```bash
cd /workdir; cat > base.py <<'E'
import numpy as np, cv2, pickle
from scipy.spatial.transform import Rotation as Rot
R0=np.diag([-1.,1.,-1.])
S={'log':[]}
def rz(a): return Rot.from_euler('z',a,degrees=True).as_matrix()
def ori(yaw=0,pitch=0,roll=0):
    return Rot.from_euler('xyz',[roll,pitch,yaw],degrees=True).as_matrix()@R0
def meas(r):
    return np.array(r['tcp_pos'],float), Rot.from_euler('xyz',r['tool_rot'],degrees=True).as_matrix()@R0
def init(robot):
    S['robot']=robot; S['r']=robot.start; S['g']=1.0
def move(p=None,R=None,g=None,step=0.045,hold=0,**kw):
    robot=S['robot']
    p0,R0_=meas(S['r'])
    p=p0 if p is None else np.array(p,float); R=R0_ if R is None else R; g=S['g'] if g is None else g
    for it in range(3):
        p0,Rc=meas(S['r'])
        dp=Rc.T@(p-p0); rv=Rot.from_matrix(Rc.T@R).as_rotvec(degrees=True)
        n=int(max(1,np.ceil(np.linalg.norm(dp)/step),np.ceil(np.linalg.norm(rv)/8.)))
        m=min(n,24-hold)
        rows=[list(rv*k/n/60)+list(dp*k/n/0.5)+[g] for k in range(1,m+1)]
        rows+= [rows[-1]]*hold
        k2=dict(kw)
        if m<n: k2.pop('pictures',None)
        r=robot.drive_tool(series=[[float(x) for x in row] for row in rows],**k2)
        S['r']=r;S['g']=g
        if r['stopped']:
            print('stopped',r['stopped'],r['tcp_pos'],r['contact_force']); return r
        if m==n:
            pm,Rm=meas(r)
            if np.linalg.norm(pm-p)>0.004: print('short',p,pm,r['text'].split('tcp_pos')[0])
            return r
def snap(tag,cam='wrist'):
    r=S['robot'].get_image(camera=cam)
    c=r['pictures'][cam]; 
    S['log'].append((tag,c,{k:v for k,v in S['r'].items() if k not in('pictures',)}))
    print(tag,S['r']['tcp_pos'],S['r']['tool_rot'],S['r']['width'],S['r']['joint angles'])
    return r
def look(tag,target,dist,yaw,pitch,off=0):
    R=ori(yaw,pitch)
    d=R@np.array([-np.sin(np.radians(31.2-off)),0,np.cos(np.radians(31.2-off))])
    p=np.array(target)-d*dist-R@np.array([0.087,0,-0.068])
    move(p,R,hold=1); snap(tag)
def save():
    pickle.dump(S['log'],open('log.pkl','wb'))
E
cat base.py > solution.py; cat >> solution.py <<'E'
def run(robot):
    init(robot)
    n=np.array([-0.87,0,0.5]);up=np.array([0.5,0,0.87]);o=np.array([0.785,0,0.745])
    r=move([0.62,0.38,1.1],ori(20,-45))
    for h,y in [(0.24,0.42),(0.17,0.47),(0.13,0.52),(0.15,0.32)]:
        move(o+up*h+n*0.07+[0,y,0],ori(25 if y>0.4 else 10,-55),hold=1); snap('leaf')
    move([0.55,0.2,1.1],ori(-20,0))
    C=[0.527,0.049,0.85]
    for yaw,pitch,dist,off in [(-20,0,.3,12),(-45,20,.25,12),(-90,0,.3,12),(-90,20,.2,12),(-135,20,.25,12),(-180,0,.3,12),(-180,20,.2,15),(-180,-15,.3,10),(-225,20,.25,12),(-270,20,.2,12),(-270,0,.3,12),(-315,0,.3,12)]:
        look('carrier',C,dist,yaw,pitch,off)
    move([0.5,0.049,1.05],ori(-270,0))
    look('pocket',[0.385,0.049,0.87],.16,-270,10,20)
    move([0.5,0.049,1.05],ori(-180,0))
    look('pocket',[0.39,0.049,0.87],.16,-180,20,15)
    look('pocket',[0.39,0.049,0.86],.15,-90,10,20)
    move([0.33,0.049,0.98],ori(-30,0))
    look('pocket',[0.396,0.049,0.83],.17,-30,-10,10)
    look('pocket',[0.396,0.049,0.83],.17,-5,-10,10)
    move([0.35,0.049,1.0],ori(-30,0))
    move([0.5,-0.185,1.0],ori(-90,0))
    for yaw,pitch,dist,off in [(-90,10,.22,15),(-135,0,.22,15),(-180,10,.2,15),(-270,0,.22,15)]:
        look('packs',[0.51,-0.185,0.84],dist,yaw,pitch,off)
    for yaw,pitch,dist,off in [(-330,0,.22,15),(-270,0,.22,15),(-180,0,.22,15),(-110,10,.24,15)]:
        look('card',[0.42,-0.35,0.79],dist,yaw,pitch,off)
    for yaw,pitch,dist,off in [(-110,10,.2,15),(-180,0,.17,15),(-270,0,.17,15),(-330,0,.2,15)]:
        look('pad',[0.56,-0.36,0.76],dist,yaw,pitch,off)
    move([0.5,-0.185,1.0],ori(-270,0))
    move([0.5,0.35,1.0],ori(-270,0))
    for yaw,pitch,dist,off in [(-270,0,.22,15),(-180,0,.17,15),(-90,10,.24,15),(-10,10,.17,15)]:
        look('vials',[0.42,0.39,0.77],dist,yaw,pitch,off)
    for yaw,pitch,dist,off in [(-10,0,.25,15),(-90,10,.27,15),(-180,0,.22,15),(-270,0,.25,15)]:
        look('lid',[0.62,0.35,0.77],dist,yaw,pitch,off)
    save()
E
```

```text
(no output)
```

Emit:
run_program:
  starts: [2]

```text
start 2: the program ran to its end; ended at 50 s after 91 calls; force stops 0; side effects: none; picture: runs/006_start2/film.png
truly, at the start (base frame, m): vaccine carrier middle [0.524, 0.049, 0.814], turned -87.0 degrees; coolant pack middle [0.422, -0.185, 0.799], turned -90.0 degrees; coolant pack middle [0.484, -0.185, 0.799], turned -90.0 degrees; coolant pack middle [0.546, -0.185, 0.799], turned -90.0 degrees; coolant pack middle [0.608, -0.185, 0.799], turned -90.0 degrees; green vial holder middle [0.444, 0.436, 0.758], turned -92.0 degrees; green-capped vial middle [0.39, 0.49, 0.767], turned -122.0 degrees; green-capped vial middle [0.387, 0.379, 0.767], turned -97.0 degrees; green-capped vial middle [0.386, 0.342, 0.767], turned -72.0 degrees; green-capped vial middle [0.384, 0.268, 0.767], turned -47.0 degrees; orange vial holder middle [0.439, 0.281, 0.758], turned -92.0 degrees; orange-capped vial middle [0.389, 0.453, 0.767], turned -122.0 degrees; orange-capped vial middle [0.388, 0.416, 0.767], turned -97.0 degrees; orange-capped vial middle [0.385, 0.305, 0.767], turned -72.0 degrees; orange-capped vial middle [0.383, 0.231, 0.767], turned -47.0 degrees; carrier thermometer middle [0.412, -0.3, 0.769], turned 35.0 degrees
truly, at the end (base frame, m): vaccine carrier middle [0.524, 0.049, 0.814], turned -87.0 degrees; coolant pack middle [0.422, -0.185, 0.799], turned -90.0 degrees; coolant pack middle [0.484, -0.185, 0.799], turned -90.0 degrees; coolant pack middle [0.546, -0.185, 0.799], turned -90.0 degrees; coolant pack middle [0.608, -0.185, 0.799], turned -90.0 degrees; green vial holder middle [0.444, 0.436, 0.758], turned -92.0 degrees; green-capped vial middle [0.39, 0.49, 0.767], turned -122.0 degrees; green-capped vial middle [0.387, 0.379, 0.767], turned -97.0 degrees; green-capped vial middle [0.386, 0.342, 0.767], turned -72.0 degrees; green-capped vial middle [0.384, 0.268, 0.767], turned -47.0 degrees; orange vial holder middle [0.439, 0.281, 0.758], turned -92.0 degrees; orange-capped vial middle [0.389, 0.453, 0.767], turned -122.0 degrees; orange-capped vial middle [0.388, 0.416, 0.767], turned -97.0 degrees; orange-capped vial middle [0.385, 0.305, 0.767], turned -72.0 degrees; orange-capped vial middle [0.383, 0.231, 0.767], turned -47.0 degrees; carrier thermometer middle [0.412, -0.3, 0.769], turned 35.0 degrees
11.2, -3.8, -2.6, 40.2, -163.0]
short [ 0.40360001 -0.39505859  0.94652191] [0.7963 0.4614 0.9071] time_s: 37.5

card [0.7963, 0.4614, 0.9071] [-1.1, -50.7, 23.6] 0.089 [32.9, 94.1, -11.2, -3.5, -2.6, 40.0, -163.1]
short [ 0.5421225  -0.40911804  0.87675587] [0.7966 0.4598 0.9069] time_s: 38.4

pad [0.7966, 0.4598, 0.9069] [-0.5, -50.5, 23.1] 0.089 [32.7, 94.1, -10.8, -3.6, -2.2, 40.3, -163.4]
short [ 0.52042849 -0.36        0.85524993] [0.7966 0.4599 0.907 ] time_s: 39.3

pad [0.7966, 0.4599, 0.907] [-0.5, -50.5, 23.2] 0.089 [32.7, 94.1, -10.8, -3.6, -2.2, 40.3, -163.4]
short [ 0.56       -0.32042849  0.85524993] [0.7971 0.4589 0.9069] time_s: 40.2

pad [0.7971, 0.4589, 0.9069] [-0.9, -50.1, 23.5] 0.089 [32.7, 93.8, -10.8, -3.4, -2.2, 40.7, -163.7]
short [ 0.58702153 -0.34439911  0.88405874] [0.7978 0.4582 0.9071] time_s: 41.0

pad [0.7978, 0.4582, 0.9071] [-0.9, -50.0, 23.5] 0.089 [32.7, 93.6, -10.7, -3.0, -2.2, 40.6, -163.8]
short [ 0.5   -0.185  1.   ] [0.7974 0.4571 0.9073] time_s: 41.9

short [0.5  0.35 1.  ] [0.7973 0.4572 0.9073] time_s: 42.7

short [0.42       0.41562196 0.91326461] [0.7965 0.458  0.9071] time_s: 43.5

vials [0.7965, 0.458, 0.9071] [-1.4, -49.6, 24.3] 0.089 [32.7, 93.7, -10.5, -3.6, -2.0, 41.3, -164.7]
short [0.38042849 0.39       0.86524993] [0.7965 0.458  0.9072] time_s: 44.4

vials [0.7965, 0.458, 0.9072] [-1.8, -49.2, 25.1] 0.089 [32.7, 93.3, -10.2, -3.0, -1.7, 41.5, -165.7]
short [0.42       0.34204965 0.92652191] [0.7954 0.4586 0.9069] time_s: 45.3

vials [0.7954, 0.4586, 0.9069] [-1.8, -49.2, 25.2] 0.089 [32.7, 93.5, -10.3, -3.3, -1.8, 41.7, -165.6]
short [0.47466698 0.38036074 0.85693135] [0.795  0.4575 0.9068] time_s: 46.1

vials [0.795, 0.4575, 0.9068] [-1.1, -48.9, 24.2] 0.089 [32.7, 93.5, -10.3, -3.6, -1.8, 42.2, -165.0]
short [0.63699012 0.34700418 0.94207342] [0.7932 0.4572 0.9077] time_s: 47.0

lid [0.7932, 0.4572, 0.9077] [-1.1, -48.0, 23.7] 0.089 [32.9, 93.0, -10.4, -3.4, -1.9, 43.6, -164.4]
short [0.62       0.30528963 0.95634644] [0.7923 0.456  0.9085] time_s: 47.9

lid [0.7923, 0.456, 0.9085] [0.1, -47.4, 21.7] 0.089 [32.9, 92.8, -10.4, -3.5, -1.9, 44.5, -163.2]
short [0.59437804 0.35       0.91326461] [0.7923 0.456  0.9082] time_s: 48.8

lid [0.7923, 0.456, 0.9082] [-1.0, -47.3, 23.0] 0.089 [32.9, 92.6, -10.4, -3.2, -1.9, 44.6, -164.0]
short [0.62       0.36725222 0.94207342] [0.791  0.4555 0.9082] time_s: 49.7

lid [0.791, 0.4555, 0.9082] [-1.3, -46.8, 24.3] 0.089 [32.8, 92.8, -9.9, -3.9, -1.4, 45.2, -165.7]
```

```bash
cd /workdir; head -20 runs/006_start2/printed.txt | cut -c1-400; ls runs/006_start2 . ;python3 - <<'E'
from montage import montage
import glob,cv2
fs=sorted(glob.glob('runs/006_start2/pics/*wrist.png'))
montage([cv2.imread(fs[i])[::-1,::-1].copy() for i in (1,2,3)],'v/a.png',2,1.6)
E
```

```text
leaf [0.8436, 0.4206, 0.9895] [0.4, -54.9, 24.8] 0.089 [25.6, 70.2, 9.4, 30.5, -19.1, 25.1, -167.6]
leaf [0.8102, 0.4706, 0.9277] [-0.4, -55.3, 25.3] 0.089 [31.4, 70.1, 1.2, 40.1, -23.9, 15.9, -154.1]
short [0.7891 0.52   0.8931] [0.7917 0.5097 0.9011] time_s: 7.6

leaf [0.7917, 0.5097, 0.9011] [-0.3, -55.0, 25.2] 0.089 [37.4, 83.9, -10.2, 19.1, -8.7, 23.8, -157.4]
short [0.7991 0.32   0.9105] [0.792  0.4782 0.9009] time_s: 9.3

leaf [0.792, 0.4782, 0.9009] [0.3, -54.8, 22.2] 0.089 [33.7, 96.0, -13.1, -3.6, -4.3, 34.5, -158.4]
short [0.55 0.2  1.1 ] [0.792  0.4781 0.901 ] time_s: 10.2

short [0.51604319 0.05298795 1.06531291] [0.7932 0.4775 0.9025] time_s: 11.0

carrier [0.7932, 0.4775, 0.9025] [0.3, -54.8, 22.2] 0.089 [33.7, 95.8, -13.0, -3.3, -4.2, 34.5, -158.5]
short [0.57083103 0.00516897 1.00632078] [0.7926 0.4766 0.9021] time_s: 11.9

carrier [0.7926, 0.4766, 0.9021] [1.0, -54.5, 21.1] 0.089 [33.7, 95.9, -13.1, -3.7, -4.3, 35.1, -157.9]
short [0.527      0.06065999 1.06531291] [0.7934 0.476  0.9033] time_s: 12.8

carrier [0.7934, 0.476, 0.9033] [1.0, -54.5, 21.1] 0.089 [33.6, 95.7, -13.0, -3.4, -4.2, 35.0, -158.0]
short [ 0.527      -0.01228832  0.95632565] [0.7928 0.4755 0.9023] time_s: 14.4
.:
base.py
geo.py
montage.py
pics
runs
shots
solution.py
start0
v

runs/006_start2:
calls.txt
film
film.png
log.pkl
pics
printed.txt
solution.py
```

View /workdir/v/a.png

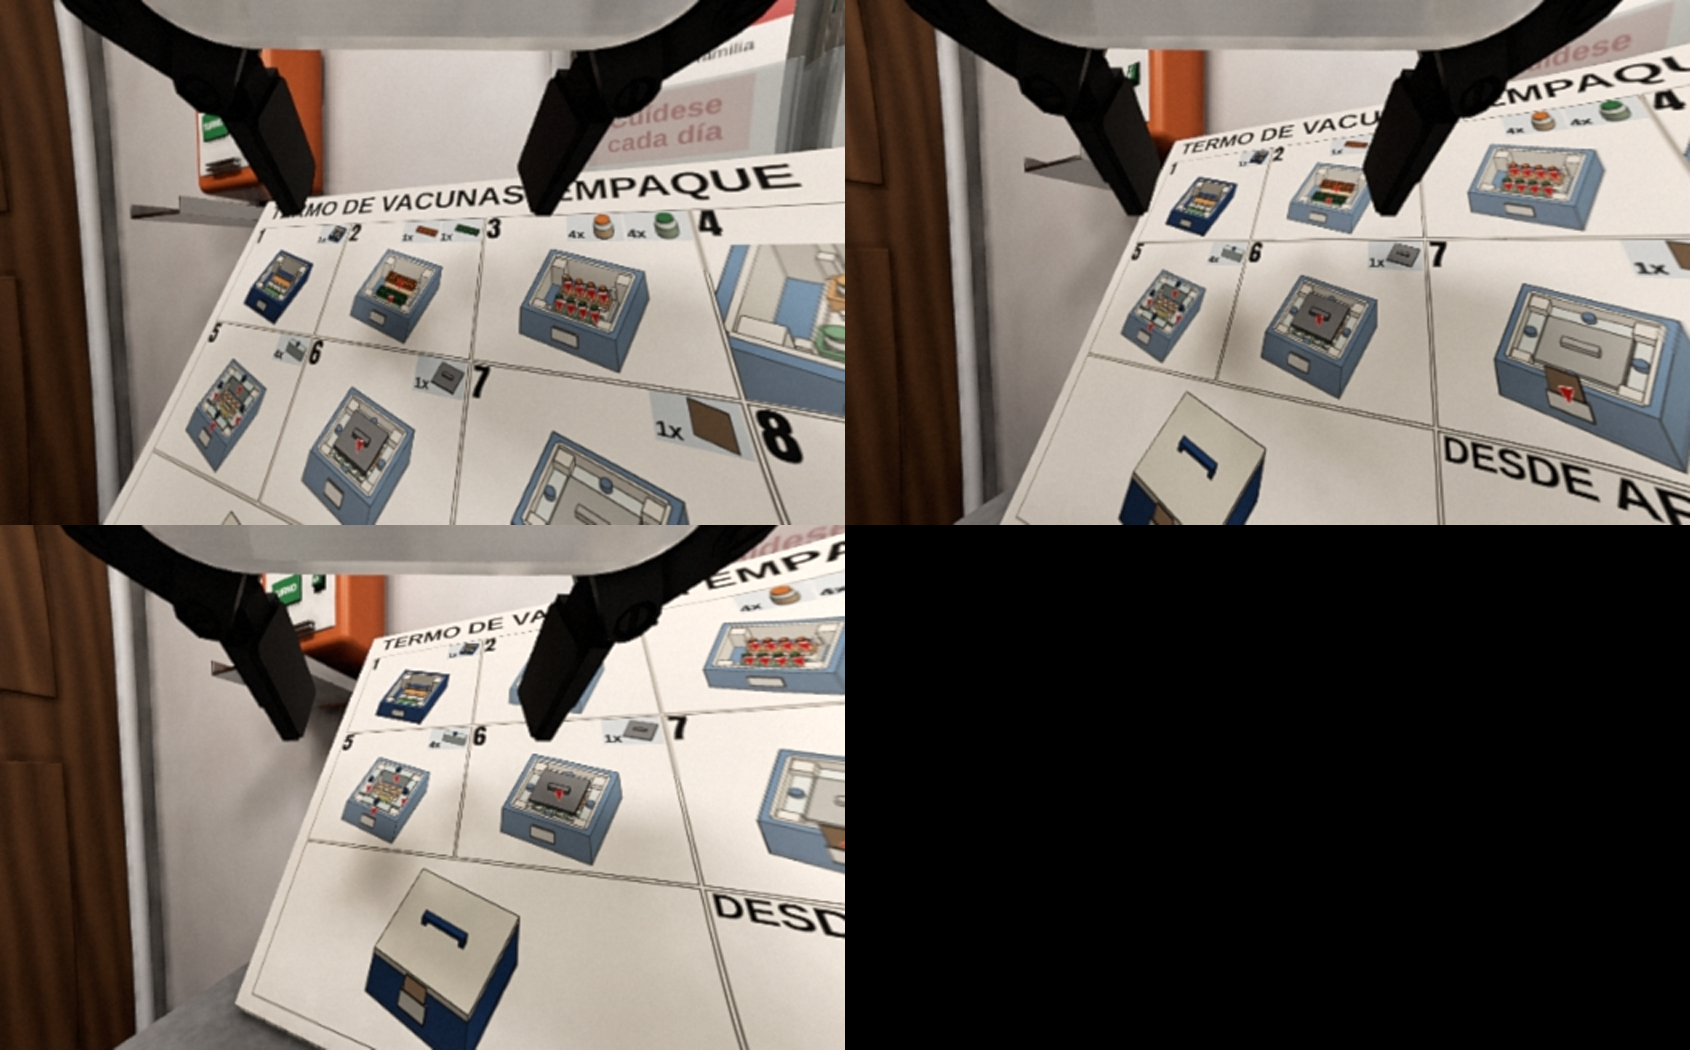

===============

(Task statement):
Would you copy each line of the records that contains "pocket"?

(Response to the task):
    look('pocket',[0.385,0.049,0.87],.16,-270,10,20)
    look('pocket',[0.39,0.049,0.87],.16,-180,20,15)
    look('pocket',[0.39,0.049,0.86],.15,-90,10,20)
    look('pocket',[0.396,0.049,0.83],.17,-30,-10,10)
    look('pocket',[0.396,0.049,0.83],.17,-5,-10,10)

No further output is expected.